I had got to the end of the street when I passed out. I don’t remember even doing it. I was just running. Then I was in the grass of the lady yard who keep her cockeye grandson. Laying in a pile of weeds. Looking up at red and blue lights circling in the dark and faces crowded around me. Sirens was going off all over the place. Somebody say for everybody to get back so I could breathe. I could breathe. And that little boy come and threw a pot of cold water in my face. His grandma slapped him. I don’t know how long I was out for. A second. A minute.
I don’t know what happened to the time. What happen to time when you slip out of it? Where do it go? Did my Imani slip right out of the world without even knowing what happened? Without any pain?
I sat up and tried to get up. But that old lady say I shouldn’t, because one of my feet was cut bad. Cut deep. I don’t know when I cut it. How I cut it. It ain’t hurt, not one bit. I got up anyway, not sure where to go, when I seen Mama push into the crowd. Push her face right where I could see it. There wasn’t no reason for me to run no more. Mama was there, and I knew I wasn’t dreaming. I could see on her face. Kin to mine, wild like mine, that everything happening was real.
She say, Tasha, Imani going to be all right. A ambulance coming. She say that to me. Her clothes wet wet with blood. Her hands with bl
ood on them. I could see it. Even in the dark. Wet and darker than the night. Mama had two cops with her. Real dark. Even in the night. Young like boys. But with strong hands like men. Big hands. One got me under one arm. And the other on the other. Mama was holding on to one arm too. Tight tight. She say, Imani arms and legs was moving. I seen for myself. That’s good. She can still move. You got to be strong for Imani. She need you strong. You hear me?

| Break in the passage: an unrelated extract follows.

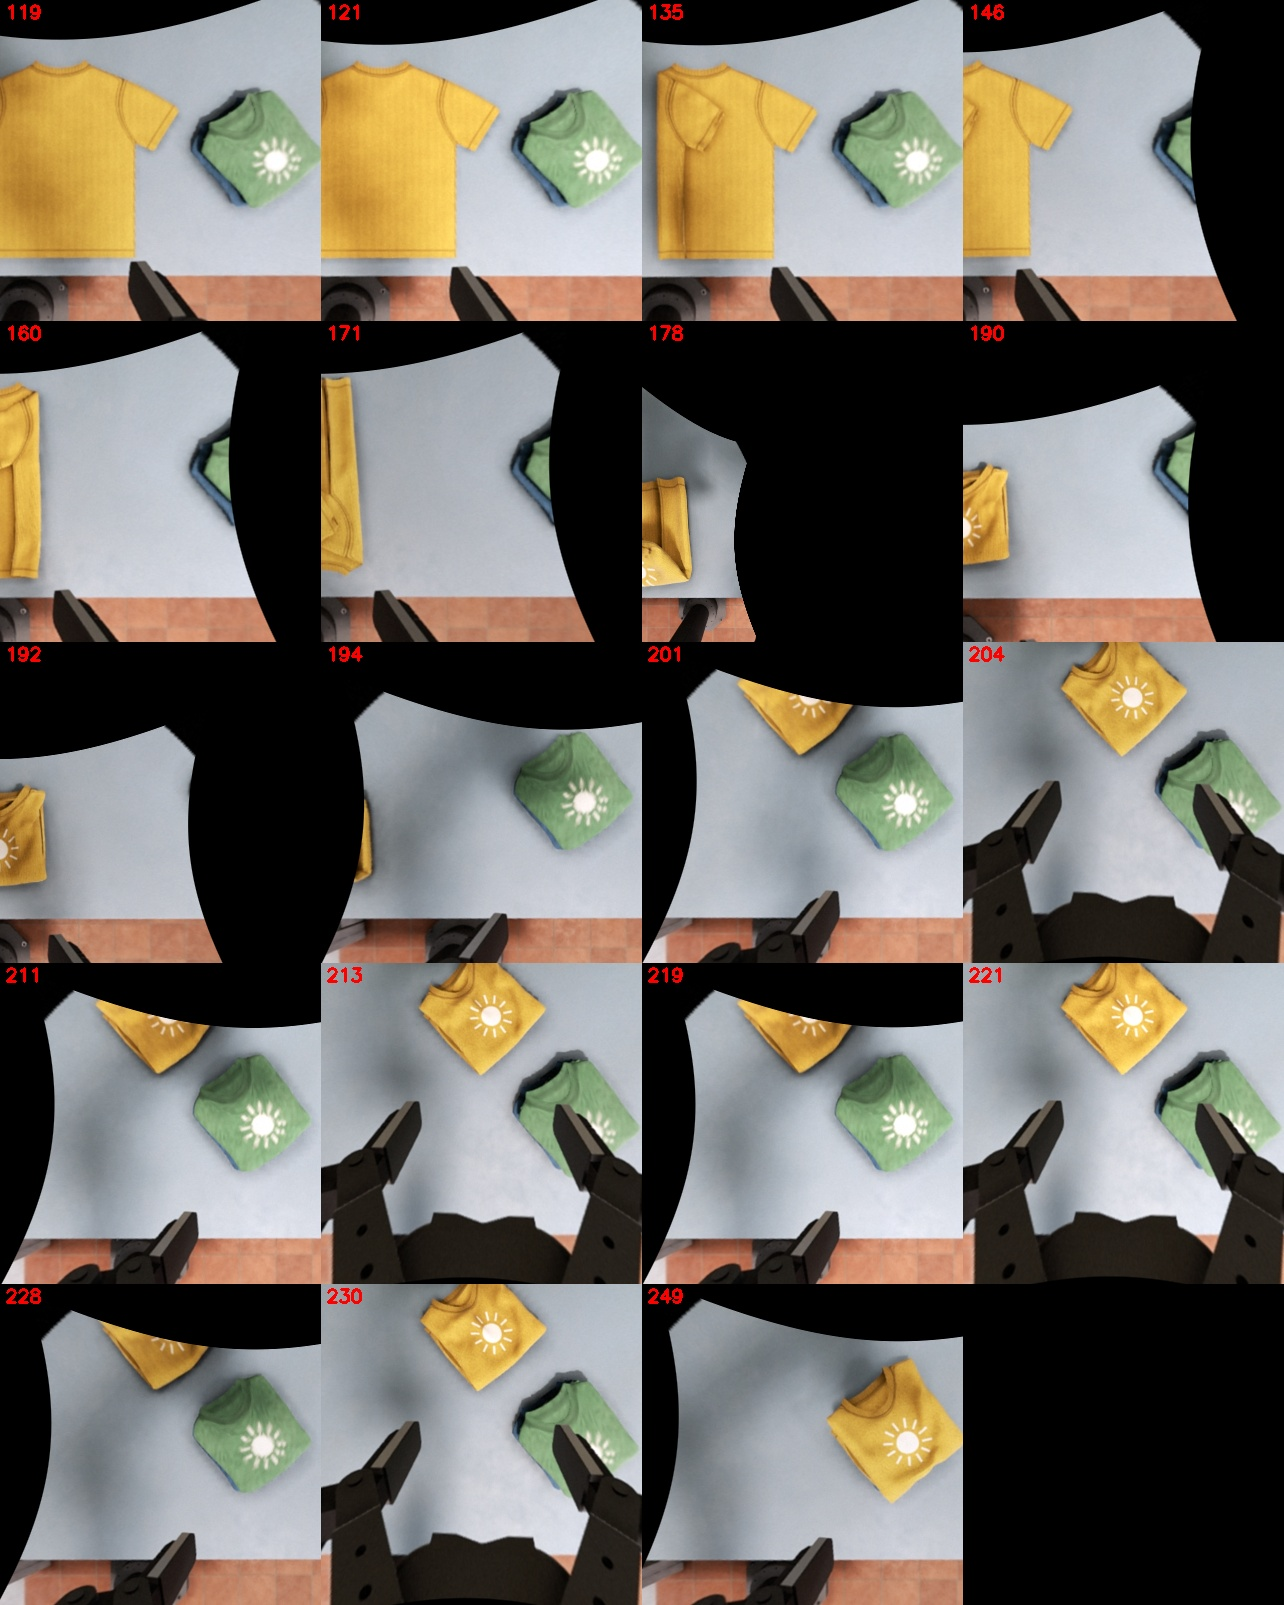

I ain’t say nothing. Not nam word. I guess the birds had swooped down on me when I was out, pecked my mouth clean. Mama dug her nails hard into my arm. I felt them enter me. Cut right into the flesh of me without no pain. Mama say again that I needed to be strong. It ain’t make no difference what Mama say. I could feel Imani death all up inside of me. Heavy like lead.
Latin name, Plumbum. It had been on my Latin test that morning.
Mama say, You hear me, Tasha? I heard her. Them hands dragging me along. My feet hardly touching the ground. Three police cars was in front our house. They sat me in back of one of them. Cops was everywhere. Searching all around our house and Miss Odetta house with flashlights. A whole bunch of people. Faces I couldn’t really see was gathered behind police tape. Roped behind it. Blue and red lights showing me who they was and then hiding they faces in the night. Watching me. Watching Mama. Like we was in some kind of show. Look like all the lights was on in our house and I could see heads behind the curtains of Mama room. Moving like ghosts.
Mama was trying to get inside, but they wouldn’t let her. She say, I want to see my baby. But they say she couldn’t go back in. A ambulance was coming. The biggest cop who helped me home, the darkest one, told me his name. Which went right in and out my head. He took hold of one of my hands and kept talking. I seen then he had on gloves. The kind you wear when you giving a relaxer. He was telling me everything was going to be all right. He say wasn’t no need to tell me not to worry. Because he’d worry if he was me. But he say he praying for help. He ask if I want to pray with him. I ain’t think he was supposed to even ask me that.